27 En Abraham antwoordde en zeide: Zie toch; ik heb mij onderwonden te spreken tot den Heere, hoewel ik stof en as ben!
And Abraham answers and says, “Now behold, I have willed to speak to the Lord, and I [am] dust and ashes;
28 Misschien zullen aan de vijftig rechtvaardigen vijf ontbreken; zult Gij dan om vijf de ganse stad verderven? En Hij zeide: Ik zal haar niet verderven, zo Ik er vijf en veertig zal vinden.
perhaps there are lacking five of the fifty righteous—do You destroy for five the whole of the city?” And He says, “I do not destroy [it], if I find there forty-five.”
29 En hij voer voort nog tot Hem te spreken, en zeide: Misschien zullen aldaar veertig gevonden worden!

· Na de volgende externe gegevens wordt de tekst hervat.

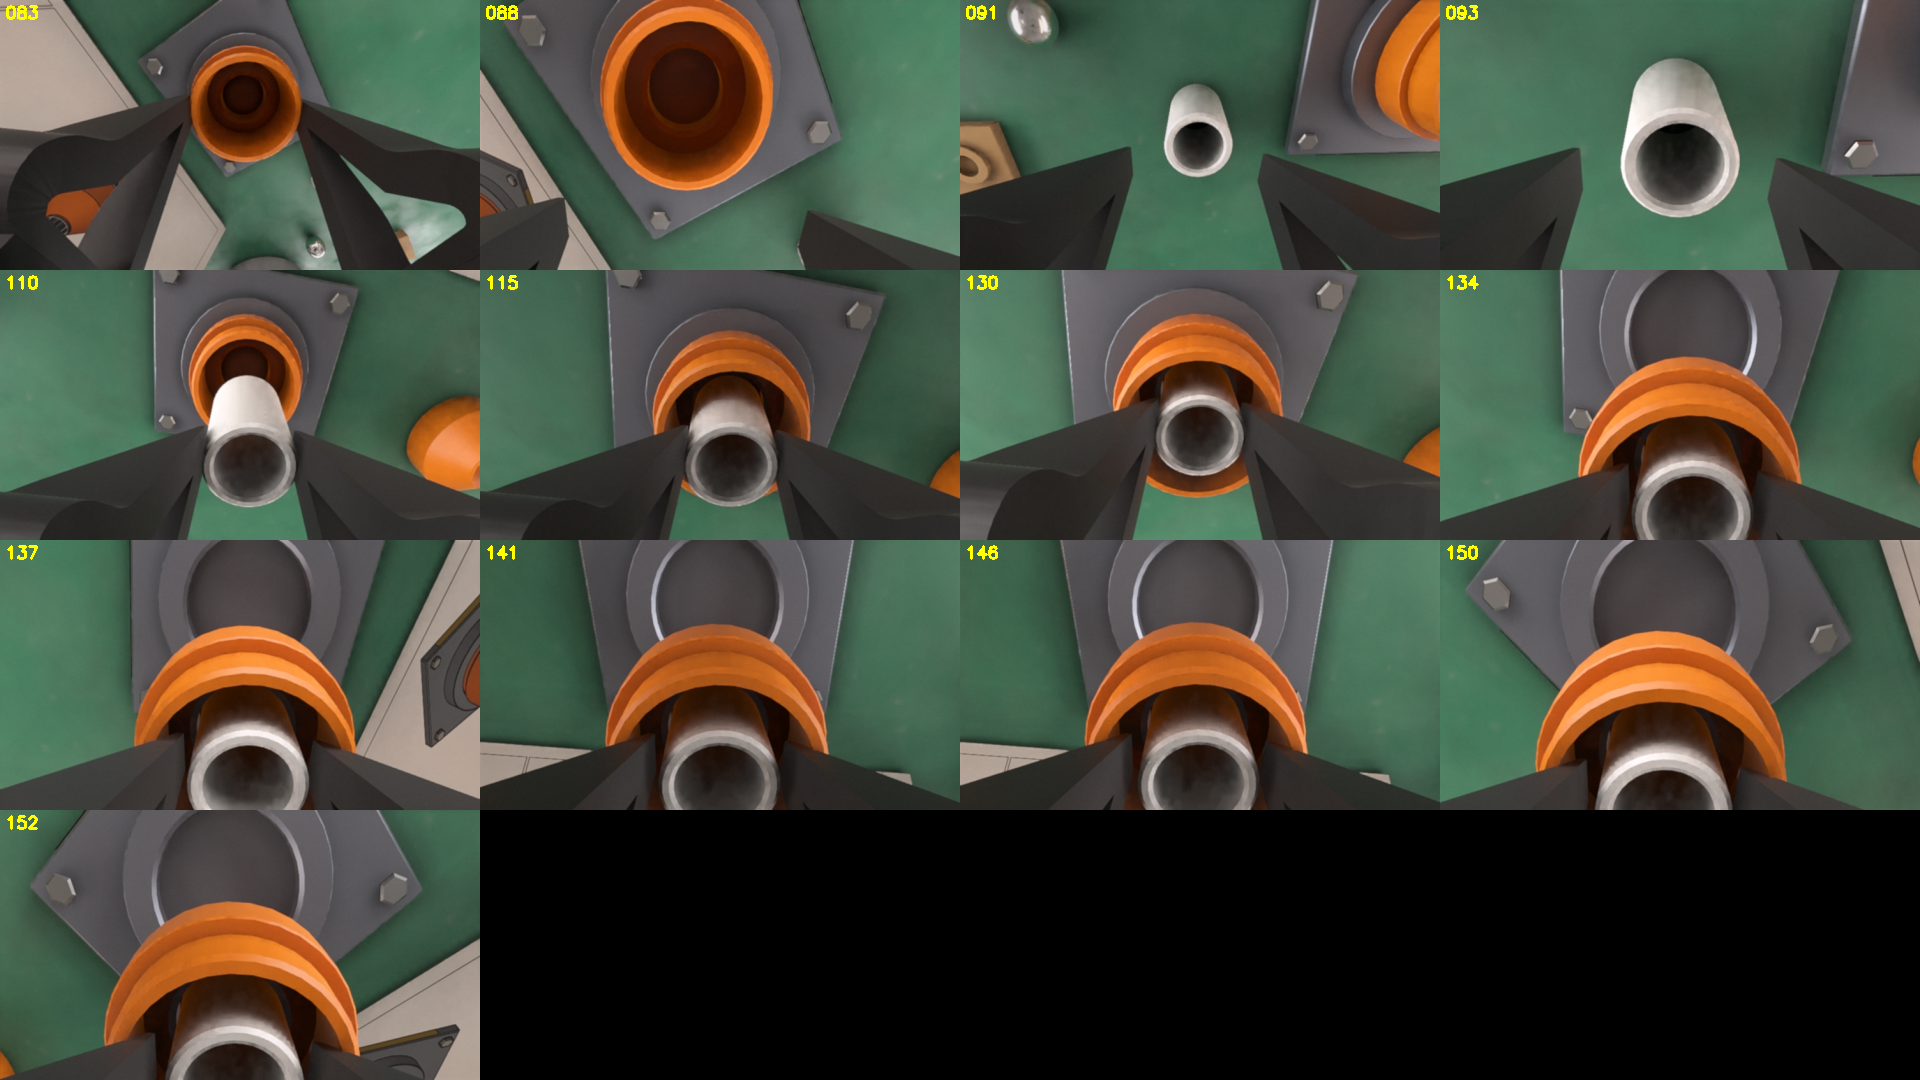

En Hij zeide: Ik zal het niet doen om der veertigen wil.
And he adds again to speak to Him and says, “Perhaps there are found there forty?” And He says, “I do not do [it], because of the forty.”
30 Voorts zeide hij: Dat toch de Heere niet ontsteke, dat ik spreke; misschien zullen aldaar dertig gevonden worden! En Hij zeide: Ik zal het niet doen, zo Ik aldaar dertig zal vinden.
And he says, “Please let it not be displeasing to the Lord, and I speak: perhaps there are found there thirty?” And He says, “I do not do [it], if I find there thirty.”
31 En hij zeide: Zie toch, ik heb mij onderwonden te spreken tot de Heere; misschien zullen er twintig gevonden worden! En Hij zeide: Ik zal haar niet verderven om der twintigen wil.
And he says, “Now behold, I have willed to speak to the Lord: perhaps there are found there twenty?” And He says, “I do not destroy [it], because of the twenty.”
32 Nog zeide hij: Dat toch de Heere niet ontsteke, dat ik alleenlijk ditmaal spreke: misschien zullen er tien gevonden worden. En Hij zeide: Ik zal haar niet verderven om der tienen wil.
And he says, “Please let it not be displeasing to the Lord, and I speak only this time: perhaps there are found there ten?” And He says, “I do not destroy [it], because of the ten.”
33 Toen ging de HEERE weg, als Hij geeindigd had tot Abraham te spreken; en Abraham keerde weder naar zijn plaats.
And YHWH goes on, when He has finished speaking to Abraham, and Abraham has turned back to his place.